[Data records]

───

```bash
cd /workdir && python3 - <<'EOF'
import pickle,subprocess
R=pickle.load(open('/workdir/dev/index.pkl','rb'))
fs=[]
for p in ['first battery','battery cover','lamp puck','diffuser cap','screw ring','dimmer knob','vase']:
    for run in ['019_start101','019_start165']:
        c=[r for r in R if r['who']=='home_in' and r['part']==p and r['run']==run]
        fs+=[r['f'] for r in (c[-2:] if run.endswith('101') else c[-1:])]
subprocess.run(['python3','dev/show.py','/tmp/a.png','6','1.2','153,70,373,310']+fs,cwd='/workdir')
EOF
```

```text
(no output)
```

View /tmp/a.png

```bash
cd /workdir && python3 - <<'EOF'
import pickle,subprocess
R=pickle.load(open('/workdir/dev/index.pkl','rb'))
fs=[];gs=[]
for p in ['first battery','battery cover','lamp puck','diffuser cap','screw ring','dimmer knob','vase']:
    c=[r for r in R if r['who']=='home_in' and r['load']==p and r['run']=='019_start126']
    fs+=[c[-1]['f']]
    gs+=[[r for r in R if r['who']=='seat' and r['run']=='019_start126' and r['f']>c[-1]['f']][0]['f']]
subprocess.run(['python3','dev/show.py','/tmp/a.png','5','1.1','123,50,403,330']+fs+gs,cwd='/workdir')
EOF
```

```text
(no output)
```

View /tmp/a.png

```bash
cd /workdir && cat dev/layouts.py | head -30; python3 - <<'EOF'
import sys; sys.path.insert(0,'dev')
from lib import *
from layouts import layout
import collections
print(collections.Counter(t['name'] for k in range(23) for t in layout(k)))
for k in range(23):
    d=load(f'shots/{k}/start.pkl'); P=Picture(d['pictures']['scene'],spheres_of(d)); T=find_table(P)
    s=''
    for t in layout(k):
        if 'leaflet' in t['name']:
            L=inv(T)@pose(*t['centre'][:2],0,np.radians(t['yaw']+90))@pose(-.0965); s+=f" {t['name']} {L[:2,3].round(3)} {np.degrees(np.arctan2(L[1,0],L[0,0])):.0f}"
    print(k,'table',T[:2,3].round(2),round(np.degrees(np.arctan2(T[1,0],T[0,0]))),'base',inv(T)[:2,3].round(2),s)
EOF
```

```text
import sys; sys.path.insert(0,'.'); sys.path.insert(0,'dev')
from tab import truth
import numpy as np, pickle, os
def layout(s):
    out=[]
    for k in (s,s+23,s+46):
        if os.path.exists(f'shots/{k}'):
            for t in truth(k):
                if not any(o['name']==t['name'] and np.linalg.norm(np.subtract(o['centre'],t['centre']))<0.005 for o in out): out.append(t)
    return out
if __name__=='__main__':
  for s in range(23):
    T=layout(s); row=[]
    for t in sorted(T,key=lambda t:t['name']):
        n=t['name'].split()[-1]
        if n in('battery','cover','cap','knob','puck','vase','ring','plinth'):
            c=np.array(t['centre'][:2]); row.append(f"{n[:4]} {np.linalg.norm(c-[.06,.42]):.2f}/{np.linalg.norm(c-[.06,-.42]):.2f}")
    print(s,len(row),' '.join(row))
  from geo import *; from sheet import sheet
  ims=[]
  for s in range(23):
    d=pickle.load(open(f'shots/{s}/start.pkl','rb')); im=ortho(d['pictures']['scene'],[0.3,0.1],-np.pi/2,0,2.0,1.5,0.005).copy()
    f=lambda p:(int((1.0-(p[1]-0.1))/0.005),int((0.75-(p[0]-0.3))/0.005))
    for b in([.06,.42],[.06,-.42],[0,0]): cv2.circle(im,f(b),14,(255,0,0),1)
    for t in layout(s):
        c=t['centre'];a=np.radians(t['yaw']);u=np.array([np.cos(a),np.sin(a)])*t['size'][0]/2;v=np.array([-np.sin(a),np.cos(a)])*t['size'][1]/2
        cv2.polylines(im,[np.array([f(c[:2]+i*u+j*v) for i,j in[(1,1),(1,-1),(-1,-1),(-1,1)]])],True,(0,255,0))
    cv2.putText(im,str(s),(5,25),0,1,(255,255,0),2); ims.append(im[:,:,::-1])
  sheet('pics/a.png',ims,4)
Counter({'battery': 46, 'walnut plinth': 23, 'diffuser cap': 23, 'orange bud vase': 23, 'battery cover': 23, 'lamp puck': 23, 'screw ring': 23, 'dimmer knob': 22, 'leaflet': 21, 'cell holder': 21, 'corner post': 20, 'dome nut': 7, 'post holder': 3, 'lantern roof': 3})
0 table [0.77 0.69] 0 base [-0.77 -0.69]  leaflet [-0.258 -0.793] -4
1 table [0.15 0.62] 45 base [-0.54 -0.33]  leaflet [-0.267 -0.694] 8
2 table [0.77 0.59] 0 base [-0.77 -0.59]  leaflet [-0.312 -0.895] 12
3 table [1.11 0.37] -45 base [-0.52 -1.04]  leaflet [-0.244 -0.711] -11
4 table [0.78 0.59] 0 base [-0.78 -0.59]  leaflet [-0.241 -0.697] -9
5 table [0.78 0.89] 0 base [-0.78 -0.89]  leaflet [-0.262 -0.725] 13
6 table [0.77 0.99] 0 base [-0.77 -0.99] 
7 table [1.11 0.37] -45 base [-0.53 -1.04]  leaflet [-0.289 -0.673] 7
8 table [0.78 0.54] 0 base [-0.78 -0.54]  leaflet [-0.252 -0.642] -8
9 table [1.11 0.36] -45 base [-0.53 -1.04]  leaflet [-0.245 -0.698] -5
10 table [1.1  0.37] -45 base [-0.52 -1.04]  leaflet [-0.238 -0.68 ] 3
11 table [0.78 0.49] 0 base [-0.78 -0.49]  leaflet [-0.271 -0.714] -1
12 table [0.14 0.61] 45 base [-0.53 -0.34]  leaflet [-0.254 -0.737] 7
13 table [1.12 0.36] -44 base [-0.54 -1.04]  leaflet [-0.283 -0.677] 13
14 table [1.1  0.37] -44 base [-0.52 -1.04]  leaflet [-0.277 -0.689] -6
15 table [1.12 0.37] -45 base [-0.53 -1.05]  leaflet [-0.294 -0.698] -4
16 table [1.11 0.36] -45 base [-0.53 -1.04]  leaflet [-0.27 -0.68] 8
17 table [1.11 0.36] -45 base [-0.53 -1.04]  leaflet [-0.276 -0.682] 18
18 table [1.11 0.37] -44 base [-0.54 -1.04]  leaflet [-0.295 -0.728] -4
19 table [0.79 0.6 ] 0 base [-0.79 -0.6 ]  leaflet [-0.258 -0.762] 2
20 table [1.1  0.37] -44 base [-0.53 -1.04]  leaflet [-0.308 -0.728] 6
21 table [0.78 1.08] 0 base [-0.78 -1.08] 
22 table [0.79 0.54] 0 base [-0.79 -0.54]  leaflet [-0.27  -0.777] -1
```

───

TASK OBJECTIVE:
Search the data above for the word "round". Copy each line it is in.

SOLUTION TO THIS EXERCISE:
            L=inv(T)@pose(*t['centre'][:2],0,np.radians(t['yaw']+90))@pose(-.0965); s+=f" {t['name']} {L[:2,3].round(3)} {np.degrees(np.arctan2(L[1,0],L[0,0])):.0f}"
    print(k,'table',T[:2,3].round(2),round(np.degrees(np.arctan2(T[1,0],T[0,0]))),'base',inv(T)[:2,3].round(2),s)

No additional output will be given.